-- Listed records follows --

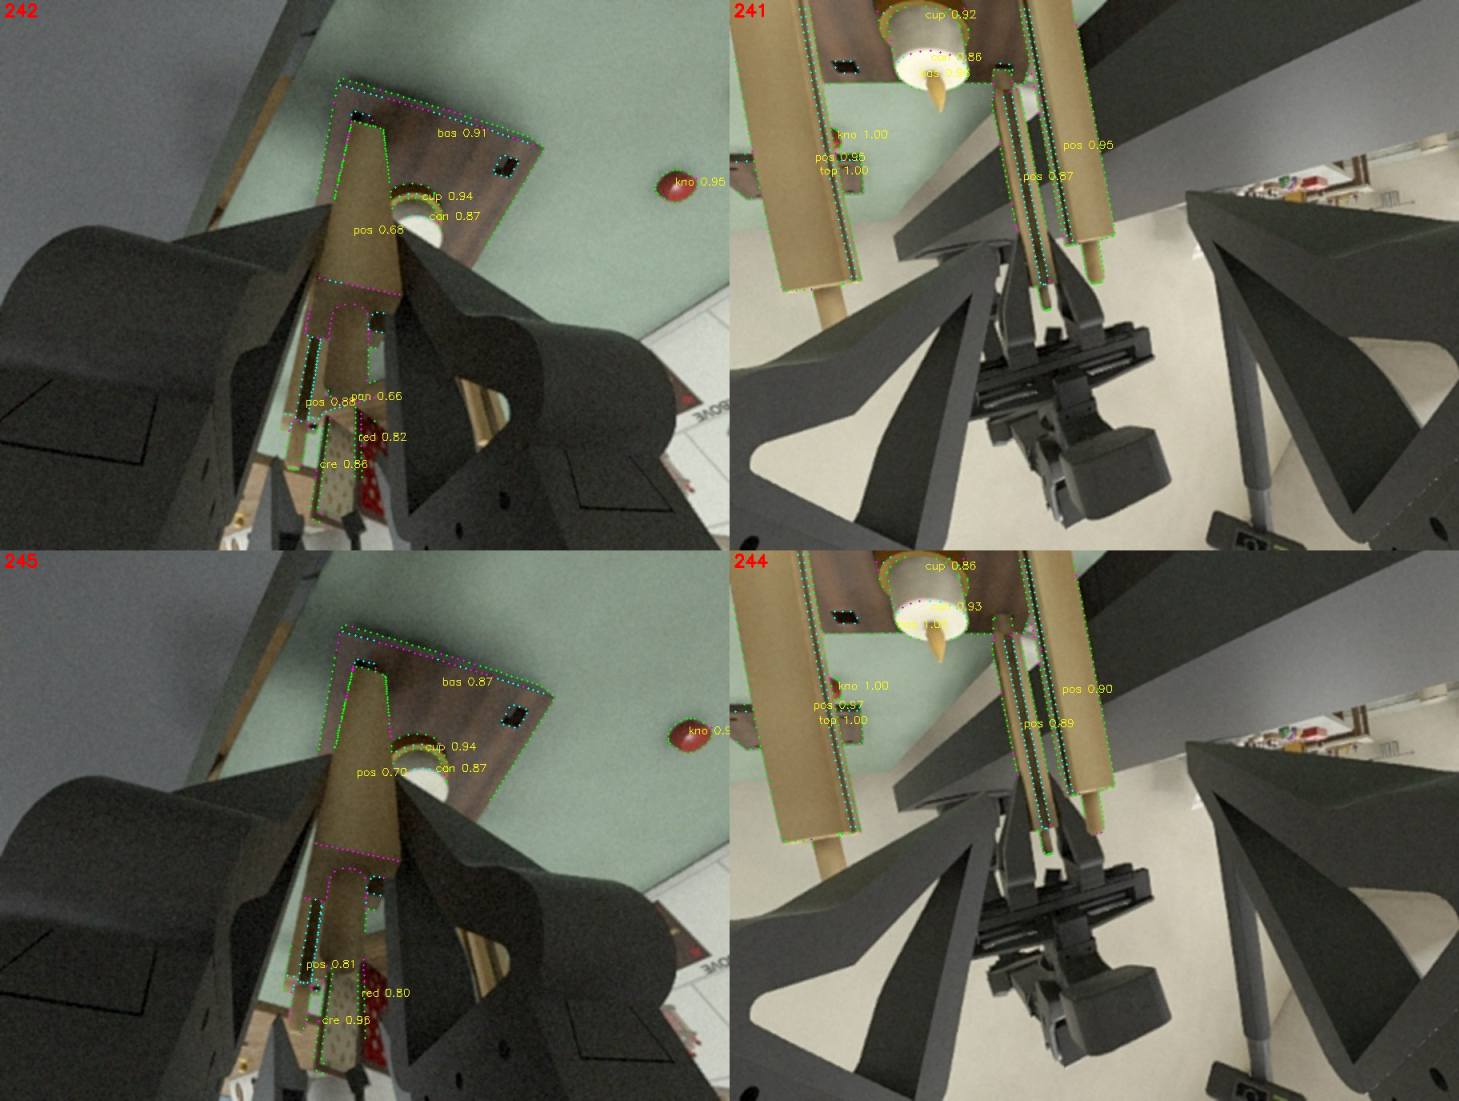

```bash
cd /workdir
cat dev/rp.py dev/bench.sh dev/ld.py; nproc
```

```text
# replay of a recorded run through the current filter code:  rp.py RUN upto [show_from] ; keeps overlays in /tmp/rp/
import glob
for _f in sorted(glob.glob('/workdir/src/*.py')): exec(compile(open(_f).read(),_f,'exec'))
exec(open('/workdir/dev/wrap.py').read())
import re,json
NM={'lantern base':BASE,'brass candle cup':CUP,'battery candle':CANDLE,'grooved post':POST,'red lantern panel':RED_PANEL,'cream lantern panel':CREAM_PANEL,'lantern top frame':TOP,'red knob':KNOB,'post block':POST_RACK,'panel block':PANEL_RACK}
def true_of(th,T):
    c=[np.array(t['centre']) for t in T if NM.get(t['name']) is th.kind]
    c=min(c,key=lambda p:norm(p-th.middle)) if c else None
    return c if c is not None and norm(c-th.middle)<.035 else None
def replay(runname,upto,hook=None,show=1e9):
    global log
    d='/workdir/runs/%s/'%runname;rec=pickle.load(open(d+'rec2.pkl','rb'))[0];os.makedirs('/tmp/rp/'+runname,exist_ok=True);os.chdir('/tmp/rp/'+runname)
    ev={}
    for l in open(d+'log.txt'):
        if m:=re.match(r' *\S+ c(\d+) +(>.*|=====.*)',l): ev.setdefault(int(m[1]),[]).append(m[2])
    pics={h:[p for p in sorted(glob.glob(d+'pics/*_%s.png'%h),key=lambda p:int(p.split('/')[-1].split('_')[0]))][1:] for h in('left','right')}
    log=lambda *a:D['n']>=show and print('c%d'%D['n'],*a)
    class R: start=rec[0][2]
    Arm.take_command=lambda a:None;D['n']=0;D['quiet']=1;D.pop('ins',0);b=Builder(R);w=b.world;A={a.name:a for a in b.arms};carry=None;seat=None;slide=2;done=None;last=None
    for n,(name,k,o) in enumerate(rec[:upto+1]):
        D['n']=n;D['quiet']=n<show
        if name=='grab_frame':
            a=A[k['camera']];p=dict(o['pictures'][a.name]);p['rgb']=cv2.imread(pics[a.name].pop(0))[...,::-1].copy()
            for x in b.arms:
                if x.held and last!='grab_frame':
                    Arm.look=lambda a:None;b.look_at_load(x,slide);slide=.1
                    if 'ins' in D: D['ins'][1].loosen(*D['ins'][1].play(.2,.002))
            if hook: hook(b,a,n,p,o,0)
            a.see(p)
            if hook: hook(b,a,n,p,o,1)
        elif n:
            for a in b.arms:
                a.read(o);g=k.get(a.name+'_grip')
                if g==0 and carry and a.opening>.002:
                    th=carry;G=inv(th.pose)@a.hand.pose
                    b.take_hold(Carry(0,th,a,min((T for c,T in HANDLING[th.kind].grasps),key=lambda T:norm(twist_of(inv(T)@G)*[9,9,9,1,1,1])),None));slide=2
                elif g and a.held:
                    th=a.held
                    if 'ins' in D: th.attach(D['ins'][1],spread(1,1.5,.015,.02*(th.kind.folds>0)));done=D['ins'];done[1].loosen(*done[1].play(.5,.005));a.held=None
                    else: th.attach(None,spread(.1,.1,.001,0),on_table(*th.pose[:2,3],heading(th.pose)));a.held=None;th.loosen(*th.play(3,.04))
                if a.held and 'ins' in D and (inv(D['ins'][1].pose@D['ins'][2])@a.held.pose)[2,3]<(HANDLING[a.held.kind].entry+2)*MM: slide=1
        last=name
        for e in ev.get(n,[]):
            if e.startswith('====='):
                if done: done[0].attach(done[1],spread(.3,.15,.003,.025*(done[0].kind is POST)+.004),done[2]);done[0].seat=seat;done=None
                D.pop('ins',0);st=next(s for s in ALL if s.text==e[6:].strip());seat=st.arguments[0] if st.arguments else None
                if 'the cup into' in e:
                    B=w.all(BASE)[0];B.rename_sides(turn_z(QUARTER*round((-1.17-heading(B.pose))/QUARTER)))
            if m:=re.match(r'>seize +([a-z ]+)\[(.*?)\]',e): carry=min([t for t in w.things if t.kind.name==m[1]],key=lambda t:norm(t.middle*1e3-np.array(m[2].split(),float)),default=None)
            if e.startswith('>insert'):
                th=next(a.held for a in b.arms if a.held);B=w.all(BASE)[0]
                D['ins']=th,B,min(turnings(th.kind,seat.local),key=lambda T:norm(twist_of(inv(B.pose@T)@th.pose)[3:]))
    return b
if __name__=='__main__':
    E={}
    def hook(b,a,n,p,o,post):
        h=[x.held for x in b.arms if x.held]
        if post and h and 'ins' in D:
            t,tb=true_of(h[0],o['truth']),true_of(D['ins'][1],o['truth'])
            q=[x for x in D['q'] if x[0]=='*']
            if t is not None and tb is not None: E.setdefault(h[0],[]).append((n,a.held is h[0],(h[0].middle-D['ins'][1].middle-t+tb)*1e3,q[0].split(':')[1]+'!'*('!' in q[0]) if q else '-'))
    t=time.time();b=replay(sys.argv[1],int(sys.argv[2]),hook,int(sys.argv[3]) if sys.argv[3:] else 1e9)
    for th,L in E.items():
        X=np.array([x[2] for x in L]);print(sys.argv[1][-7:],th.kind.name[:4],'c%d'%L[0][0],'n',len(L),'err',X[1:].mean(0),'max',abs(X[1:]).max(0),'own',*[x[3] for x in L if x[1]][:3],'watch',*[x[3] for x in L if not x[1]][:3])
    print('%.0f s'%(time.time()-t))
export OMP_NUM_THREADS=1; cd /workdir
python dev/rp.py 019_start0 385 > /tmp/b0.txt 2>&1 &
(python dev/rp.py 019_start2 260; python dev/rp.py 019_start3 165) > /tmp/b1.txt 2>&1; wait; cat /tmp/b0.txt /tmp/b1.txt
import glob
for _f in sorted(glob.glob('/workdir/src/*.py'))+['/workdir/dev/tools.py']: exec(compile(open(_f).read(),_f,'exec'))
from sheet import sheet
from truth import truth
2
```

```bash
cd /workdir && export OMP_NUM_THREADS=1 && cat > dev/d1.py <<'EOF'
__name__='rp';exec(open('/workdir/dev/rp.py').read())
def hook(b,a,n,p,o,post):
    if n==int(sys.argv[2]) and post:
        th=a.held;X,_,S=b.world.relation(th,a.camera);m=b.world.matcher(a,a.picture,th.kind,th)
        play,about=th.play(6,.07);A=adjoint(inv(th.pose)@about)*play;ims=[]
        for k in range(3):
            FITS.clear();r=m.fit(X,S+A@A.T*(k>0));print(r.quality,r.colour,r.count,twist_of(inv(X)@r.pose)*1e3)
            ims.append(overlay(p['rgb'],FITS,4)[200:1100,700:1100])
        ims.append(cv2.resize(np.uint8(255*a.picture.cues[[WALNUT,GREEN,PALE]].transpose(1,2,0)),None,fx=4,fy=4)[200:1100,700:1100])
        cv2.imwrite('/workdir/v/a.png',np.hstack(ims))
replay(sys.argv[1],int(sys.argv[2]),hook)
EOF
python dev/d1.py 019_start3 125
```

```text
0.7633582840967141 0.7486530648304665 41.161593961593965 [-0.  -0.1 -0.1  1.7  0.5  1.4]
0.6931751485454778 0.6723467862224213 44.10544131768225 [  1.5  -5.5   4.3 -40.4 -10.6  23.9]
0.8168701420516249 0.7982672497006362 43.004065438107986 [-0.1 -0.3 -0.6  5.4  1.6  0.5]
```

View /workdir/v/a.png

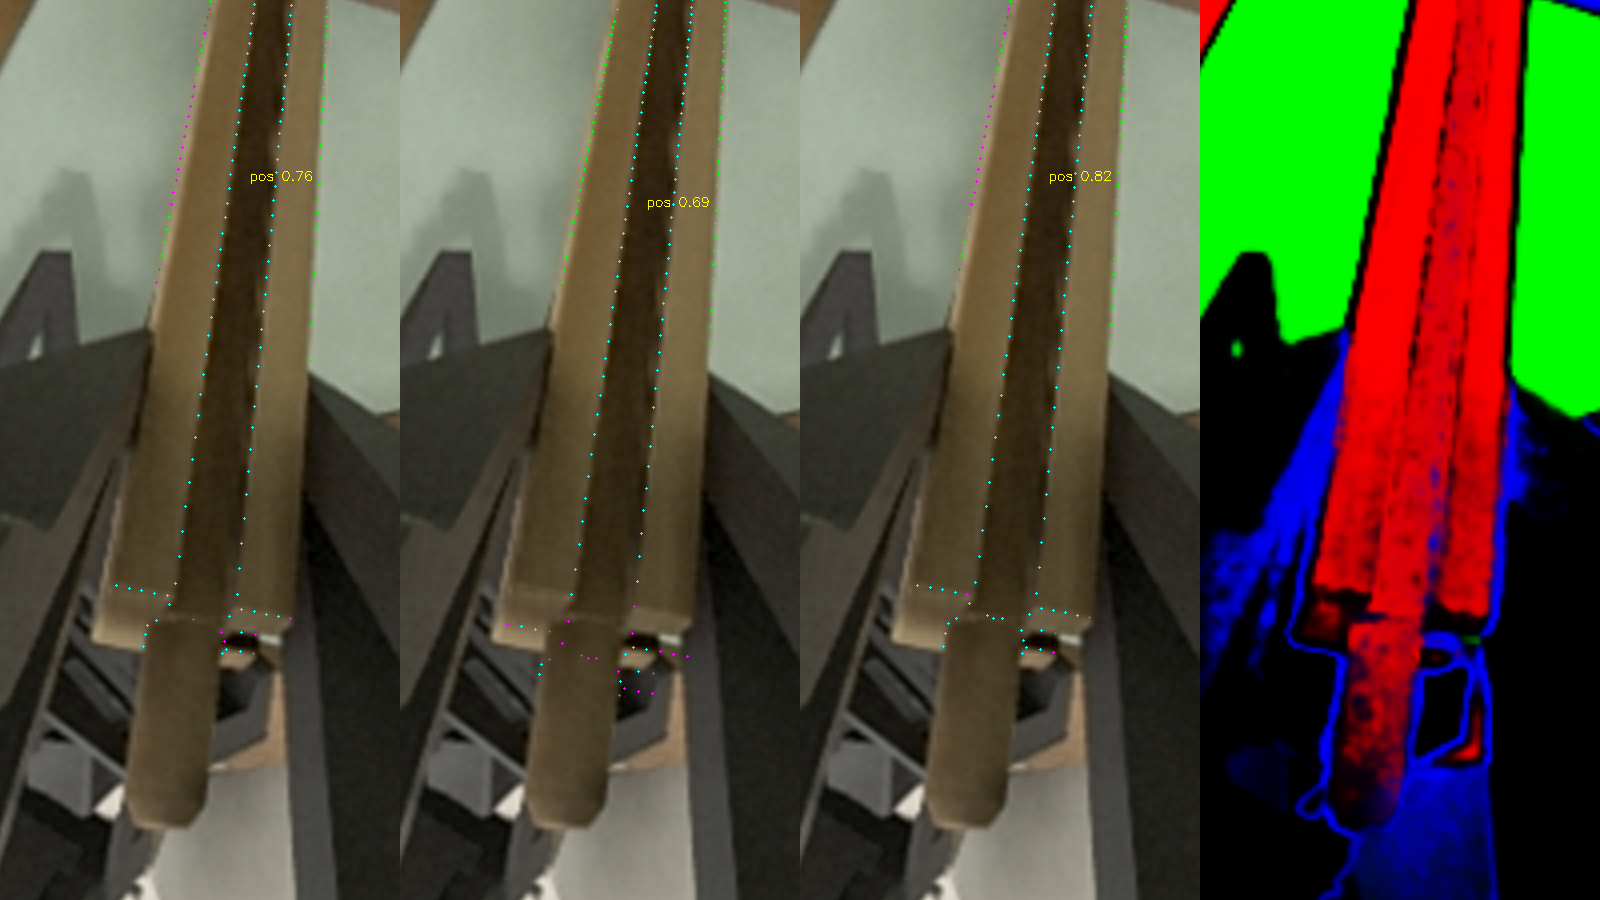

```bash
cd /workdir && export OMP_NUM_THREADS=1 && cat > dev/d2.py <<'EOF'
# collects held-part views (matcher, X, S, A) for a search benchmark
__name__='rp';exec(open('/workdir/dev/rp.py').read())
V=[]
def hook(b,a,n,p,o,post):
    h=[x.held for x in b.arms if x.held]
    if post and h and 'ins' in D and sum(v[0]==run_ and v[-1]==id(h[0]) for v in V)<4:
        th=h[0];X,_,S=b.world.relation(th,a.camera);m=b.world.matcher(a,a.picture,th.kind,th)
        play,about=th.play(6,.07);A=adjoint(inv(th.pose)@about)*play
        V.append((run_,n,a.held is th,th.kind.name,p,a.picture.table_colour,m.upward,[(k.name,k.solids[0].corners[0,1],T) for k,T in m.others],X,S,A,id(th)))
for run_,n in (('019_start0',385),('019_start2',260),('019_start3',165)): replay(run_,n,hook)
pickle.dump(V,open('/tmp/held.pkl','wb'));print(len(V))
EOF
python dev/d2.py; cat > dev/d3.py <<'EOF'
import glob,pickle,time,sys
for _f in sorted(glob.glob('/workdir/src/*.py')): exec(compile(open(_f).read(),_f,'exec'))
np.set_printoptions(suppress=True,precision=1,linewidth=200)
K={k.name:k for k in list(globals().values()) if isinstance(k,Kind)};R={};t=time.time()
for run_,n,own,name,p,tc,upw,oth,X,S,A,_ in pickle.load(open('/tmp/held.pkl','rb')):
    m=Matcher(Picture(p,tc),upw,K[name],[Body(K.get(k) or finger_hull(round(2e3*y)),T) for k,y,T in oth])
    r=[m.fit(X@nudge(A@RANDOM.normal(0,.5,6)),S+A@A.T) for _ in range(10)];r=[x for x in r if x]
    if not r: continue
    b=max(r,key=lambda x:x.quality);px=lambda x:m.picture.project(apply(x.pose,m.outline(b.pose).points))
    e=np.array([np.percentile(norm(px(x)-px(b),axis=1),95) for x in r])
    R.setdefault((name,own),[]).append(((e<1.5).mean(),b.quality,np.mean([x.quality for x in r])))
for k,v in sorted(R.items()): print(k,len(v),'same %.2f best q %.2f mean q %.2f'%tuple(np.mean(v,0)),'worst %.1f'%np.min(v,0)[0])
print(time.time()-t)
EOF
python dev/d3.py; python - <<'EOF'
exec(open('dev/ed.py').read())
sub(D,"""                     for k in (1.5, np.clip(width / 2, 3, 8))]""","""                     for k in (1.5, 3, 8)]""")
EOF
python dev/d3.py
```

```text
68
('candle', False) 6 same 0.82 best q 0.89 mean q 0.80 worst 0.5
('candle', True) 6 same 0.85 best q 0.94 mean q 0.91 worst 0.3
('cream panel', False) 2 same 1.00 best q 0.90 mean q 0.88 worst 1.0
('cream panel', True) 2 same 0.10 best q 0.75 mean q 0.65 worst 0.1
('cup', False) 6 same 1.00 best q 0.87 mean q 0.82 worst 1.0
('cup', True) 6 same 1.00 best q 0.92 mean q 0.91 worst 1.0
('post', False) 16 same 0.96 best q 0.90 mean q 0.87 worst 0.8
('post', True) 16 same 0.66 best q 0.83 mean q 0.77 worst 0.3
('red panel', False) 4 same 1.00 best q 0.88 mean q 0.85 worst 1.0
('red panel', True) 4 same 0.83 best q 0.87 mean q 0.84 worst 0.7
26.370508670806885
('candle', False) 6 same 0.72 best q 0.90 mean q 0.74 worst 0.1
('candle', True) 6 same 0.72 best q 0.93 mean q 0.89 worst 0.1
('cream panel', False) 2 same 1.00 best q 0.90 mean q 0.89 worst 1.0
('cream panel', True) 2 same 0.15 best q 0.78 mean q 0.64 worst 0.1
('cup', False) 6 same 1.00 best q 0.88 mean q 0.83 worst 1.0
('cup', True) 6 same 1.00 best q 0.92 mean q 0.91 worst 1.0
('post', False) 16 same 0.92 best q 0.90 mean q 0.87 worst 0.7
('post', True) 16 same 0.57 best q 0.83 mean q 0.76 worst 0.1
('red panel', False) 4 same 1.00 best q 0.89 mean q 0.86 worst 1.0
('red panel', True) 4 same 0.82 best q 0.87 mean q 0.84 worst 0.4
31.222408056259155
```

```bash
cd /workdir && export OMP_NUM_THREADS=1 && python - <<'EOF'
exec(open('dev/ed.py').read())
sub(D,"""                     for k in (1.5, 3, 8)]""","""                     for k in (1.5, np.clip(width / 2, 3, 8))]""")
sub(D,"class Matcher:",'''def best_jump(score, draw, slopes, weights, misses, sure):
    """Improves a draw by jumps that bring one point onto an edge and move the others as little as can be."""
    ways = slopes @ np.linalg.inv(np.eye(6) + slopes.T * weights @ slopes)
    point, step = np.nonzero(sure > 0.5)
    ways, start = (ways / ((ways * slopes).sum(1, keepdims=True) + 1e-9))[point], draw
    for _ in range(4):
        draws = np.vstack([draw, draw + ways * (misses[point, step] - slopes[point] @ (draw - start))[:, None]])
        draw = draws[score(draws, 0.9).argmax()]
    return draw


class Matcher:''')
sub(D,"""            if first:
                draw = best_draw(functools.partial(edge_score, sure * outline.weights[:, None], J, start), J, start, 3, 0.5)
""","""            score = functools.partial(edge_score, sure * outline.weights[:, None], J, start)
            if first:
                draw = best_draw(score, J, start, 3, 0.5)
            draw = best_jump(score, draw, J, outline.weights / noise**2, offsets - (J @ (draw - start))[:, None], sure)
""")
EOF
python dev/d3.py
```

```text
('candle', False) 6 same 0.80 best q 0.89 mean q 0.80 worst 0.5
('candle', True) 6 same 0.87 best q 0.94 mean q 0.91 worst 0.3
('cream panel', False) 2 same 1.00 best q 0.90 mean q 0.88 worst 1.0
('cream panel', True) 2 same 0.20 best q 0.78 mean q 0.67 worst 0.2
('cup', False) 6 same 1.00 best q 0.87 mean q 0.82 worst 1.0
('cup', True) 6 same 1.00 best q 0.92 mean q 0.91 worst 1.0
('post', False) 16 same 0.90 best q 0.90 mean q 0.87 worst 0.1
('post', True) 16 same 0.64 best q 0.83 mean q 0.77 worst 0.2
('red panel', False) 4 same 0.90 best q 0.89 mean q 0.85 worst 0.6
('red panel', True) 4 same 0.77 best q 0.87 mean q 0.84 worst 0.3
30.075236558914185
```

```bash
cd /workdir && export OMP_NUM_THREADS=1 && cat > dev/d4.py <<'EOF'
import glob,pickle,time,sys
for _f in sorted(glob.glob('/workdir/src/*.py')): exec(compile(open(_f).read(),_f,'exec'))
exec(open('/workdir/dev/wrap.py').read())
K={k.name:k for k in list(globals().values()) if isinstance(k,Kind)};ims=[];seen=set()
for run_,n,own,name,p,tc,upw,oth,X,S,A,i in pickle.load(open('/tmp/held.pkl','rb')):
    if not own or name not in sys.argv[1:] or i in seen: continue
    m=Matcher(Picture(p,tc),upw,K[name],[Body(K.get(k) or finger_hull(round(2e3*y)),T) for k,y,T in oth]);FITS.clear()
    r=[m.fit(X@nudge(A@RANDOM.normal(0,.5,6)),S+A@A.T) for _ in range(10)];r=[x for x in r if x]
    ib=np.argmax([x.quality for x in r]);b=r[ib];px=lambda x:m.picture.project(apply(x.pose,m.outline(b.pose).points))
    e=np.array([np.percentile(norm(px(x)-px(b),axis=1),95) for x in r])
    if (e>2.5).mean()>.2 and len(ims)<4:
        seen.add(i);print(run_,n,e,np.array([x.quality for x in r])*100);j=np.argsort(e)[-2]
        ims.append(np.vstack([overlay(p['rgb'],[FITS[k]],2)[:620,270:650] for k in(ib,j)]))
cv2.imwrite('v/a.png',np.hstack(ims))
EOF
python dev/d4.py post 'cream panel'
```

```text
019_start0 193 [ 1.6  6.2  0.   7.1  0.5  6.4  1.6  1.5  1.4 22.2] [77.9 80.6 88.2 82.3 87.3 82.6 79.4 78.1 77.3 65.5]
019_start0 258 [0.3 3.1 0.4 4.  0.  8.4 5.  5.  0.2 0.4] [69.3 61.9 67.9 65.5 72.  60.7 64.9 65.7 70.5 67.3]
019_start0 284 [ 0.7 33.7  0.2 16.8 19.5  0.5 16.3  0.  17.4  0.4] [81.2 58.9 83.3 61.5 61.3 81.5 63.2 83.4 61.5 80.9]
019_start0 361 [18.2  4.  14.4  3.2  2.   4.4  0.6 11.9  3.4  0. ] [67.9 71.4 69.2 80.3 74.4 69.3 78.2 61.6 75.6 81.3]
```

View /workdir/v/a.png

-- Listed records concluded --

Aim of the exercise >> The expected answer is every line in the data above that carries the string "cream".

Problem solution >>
NM={'lantern base':BASE,'brass candle cup':CUP,'battery candle':CANDLE,'grooved post':POST,'red lantern panel':RED_PANEL,'cream lantern panel':CREAM_PANEL,'lantern top frame':TOP,'red knob':KNOB,'post block':POST_RACK,'panel block':PANEL_RACK}
('cream panel', False) 2 same 1.00 best q 0.90 mean q 0.88 worst 1.0
('cream panel', True) 2 same 0.10 best q 0.75 mean q 0.65 worst 0.1
('cream panel', False) 2 same 1.00 best q 0.90 mean q 0.89 worst 1.0
('cream panel', True) 2 same 0.15 best q 0.78 mean q 0.64 worst 0.1
('cream panel', False) 2 same 1.00 best q 0.90 mean q 0.88 worst 1.0
('cream panel', True) 2 same 0.20 best q 0.78 mean q 0.67 worst 0.2
python dev/d4.py post 'cream panel'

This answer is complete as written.